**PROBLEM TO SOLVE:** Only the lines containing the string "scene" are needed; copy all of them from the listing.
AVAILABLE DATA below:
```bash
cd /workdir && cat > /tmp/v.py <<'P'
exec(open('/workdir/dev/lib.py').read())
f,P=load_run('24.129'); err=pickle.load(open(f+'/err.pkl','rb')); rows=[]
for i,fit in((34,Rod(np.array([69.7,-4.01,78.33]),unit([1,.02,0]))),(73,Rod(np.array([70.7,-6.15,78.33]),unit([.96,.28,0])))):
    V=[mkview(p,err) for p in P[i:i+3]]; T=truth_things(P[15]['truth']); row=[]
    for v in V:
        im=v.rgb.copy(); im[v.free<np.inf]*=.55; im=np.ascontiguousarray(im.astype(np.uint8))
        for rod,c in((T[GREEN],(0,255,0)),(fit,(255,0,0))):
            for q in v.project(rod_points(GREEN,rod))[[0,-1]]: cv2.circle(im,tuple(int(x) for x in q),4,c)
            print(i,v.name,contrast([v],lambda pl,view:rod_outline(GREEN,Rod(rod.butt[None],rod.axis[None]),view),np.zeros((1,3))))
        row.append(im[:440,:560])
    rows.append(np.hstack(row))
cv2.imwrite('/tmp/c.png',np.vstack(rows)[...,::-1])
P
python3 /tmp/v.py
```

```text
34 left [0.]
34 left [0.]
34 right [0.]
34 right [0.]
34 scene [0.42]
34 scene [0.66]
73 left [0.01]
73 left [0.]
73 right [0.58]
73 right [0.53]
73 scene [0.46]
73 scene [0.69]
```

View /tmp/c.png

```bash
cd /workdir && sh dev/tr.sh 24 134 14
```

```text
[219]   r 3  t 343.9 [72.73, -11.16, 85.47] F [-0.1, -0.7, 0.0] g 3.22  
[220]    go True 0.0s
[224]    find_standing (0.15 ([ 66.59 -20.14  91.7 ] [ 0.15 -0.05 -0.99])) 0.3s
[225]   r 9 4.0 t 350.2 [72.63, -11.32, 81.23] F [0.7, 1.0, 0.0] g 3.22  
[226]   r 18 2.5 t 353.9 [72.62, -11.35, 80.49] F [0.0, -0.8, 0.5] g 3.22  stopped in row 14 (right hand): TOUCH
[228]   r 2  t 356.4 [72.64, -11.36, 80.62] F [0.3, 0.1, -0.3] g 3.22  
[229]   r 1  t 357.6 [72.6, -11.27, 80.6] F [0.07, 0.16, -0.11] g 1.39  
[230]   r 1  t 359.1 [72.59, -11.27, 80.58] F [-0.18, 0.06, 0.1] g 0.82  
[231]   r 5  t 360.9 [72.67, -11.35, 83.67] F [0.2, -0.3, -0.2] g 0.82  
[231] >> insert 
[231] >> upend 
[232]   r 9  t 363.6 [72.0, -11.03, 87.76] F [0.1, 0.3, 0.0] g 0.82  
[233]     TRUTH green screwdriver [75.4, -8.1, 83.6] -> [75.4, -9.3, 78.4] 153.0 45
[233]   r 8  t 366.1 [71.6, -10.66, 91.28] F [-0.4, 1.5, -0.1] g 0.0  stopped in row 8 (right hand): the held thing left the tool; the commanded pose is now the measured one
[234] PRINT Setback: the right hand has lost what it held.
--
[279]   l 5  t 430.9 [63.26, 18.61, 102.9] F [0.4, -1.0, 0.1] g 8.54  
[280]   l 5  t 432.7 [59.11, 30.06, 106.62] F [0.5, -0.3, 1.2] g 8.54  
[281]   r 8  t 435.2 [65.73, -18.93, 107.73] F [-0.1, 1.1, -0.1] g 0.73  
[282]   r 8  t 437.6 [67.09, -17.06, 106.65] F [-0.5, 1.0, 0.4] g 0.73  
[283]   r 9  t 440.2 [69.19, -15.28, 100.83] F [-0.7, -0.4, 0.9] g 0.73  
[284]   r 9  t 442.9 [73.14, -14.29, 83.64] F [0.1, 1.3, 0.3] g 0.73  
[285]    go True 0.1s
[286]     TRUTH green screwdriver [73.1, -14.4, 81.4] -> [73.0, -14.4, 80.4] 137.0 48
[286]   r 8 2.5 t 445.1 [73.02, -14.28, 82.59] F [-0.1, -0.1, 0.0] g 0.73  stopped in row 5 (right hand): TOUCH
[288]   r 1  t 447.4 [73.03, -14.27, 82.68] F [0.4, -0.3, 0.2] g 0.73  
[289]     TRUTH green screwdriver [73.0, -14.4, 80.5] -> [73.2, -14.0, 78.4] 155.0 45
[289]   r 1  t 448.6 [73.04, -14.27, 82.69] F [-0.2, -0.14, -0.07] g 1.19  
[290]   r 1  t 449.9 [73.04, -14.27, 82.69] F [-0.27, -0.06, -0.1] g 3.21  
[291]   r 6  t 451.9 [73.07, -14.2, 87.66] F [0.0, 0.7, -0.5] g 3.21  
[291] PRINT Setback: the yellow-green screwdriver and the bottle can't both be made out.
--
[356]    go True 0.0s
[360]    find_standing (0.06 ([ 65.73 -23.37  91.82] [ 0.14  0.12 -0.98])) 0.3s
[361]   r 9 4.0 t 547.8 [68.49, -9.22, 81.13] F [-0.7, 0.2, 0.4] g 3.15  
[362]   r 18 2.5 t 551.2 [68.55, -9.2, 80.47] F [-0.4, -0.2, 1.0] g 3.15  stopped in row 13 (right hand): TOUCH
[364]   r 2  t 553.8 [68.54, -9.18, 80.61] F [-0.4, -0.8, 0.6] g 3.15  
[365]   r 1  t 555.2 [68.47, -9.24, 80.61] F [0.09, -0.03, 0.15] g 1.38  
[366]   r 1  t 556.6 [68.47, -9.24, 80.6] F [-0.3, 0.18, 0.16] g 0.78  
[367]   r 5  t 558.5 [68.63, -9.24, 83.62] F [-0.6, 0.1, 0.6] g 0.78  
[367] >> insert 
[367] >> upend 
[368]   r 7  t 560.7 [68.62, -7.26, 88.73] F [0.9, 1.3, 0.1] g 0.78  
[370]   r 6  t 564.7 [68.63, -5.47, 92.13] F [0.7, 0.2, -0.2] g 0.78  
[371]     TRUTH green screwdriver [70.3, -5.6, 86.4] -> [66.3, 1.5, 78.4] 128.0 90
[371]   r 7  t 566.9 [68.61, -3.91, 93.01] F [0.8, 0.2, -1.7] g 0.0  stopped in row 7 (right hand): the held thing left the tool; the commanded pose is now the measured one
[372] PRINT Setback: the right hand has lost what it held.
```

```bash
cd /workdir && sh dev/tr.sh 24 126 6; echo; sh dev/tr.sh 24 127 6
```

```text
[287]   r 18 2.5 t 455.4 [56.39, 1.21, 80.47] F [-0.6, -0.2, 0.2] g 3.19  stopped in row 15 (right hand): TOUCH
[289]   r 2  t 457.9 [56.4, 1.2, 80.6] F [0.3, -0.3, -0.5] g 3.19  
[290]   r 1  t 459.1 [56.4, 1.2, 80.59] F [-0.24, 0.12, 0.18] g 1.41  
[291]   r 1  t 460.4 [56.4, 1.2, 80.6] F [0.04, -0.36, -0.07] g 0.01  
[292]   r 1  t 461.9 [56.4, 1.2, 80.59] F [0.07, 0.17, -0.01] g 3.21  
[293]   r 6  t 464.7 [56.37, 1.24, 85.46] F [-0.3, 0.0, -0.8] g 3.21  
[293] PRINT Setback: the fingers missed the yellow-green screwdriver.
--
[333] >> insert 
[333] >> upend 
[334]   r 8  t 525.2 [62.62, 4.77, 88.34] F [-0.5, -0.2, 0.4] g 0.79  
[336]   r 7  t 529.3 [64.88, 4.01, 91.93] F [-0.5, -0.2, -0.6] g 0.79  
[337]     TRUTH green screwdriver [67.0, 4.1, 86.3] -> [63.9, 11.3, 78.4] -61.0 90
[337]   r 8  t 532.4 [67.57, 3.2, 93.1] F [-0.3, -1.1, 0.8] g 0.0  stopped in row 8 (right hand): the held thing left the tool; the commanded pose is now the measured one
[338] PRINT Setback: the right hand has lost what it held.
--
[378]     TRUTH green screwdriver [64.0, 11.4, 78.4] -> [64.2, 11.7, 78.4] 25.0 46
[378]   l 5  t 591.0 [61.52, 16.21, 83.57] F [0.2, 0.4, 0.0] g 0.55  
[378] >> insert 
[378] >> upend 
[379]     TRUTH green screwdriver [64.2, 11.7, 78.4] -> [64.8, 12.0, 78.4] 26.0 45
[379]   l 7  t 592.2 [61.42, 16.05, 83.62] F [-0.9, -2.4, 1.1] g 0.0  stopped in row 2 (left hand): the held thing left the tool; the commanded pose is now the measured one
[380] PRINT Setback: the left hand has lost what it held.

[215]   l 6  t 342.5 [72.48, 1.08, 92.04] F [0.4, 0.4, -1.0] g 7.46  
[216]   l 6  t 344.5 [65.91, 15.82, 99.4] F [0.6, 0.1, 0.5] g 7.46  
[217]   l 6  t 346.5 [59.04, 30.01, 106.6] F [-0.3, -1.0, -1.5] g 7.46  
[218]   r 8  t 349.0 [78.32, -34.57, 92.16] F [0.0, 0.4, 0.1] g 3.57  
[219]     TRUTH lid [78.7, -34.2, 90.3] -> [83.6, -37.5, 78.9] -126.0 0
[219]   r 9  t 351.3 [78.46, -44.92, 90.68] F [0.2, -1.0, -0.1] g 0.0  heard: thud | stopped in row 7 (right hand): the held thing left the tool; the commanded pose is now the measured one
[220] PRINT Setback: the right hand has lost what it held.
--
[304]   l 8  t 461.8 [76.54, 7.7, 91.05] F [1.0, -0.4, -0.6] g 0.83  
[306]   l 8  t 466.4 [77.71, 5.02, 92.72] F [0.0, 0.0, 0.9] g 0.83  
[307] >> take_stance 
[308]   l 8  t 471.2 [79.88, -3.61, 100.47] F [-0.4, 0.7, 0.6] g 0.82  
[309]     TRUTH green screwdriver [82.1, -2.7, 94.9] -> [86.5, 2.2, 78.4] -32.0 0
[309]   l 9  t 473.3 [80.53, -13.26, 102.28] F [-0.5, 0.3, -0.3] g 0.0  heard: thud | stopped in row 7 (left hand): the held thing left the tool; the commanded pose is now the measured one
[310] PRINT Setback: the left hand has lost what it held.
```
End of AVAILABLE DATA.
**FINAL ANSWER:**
34 scene [0.42]
34 scene [0.66]
73 scene [0.46]
73 scene [0.69]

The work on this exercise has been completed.